What are zygomycetes?
Fungi like common bread mold and on decaying organic matierial. They lack septa except when forming spores.
What is special about glomeromycetes?
Their hyphae grow within the roots of terrestrial plants allowing nutrient exchange called a mycorrhizal, a mutualistic realationship. The glomeromycete provides essential nutrients and the plant provides carbs.
What are ascomycetes?
The most fungi 75%, bread molds truffles etc. They carry out karyogamy within the ascus.
What are basidiomycetes?
Familiar fungi such as mushrooms, toadstools etc. and pathogens like rusts and smuts. They are named for their basidium in which karyogamy occurs.
What is a lichen?
A symbiotic relationship between a fungus and a photosynthetic partner.
What are the five keys in animal evolution?
Evolution of tissues, symmetry, body cavity, patterns of development and segmentation (repeated units in the body).
What separates animal differentiation from protistis?
They cells are differentiated and cannot go back. They are well defined.
What generally develops from the ectoderm?
The outer covering of the body and the nervous system
What develops from the endoderm?
The digestive system, respiratory system and intestine
What develops from the mesoderm?
The skeleton and muscles, heart, kidneys, muscles repro and connective tissue.
What are the differences in germ layers in cnidarian and sponges?
Sponges have none (no symmetry and no real differentiation) cnidarian have only two germ layers.
What is an acoelomate, a pseudocoelomate and a coelomate?
An acoelomate has not internal body cavity in the between the mesoderm and the endoderm. Pseudo have a cavity between the meso and endo. Coel have a cavity contained ENTIRELY IN the mesoderm!
What problem does a coelem pose?
It makes it difficult to circulate nutrients and removes wastes. Coelomates have a circulatory system for this, pseudo churn the stuff inside to circulate it.
What is the difference in cleavage between deuts and prots?
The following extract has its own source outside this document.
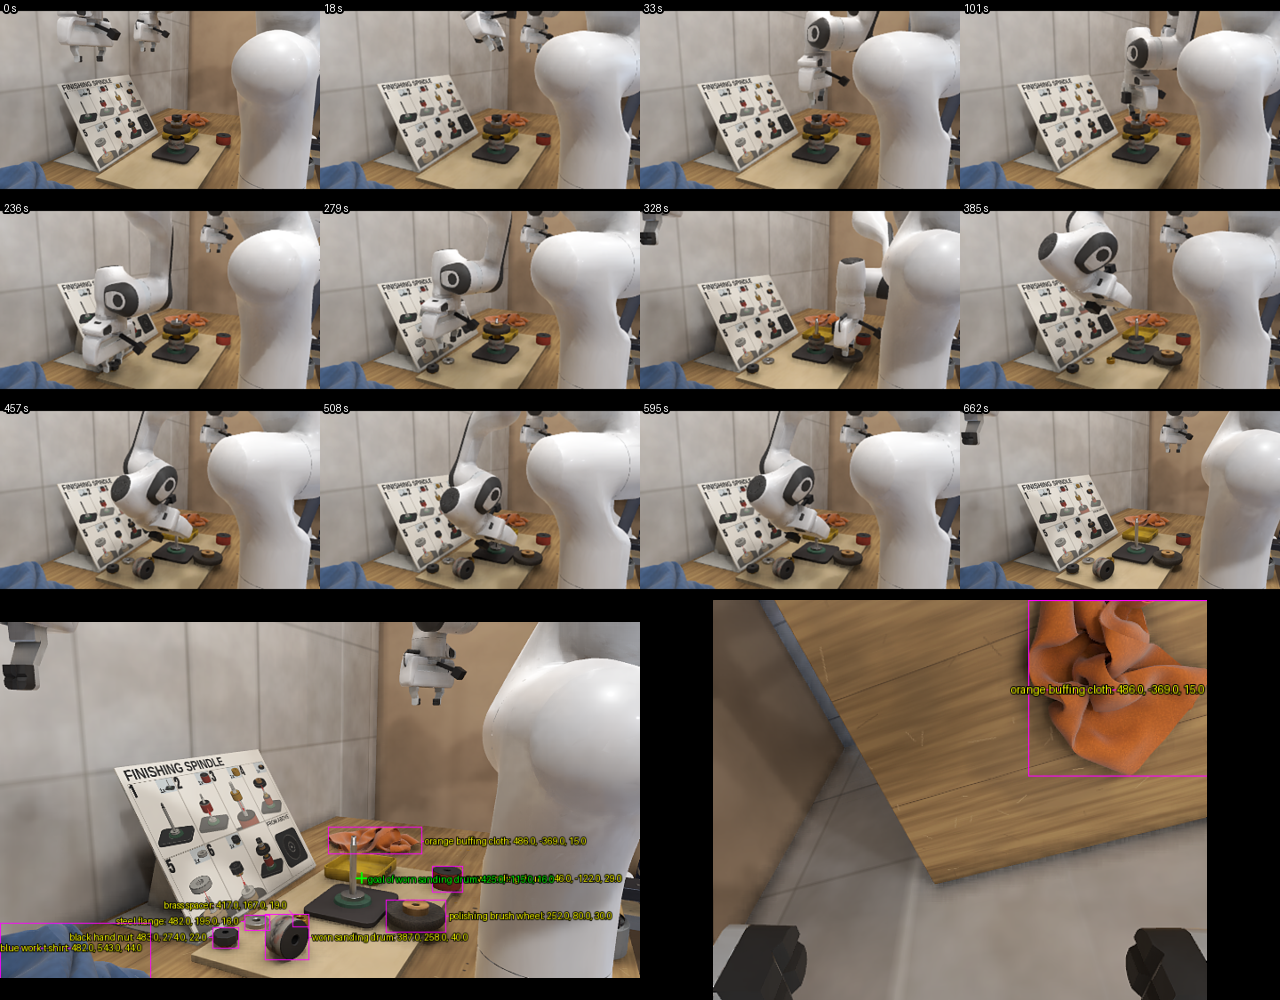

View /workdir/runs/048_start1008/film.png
Deuts have radial, loosely packed cleavage, prots have tightly packed spiral cleavage.
What is determinate/indeterminate development.
Protostomes are determinate. All cell types are predetermines. Cleavage merely separates them into categories. Deuts have inderterminate in which the first few divisions are identical and determination come from signal molecules localized later on.
What are two advantages of segmentation?
They independent units can be lost without causing death and locomotion is easier since they are all independent.
What organisms can undergo binary fission?
All prokaryotes (bacteria and archaebacteria) and some organelles like mitochondria.
What is horizontal gene transfer?
In bacteria it is conjugation, transformation and transduction.
What is the term from transduction in eukaryotic cells?
Transfection.
This phylum is considered parazoa and has water exiting through an osculum.
Porifera
Besides jellyfish, what are considered cnidarians? What are its two structural forms?
Hydrozoans, anemones and corals. They are in medusa form or polyp form.
What is the difference in flagella between eukaryotes and prokaryotes?
Eukaryotic is composed of 9 microtubules arranged around 2 central microtubules. Prokaryotic are made from the protein flagellin.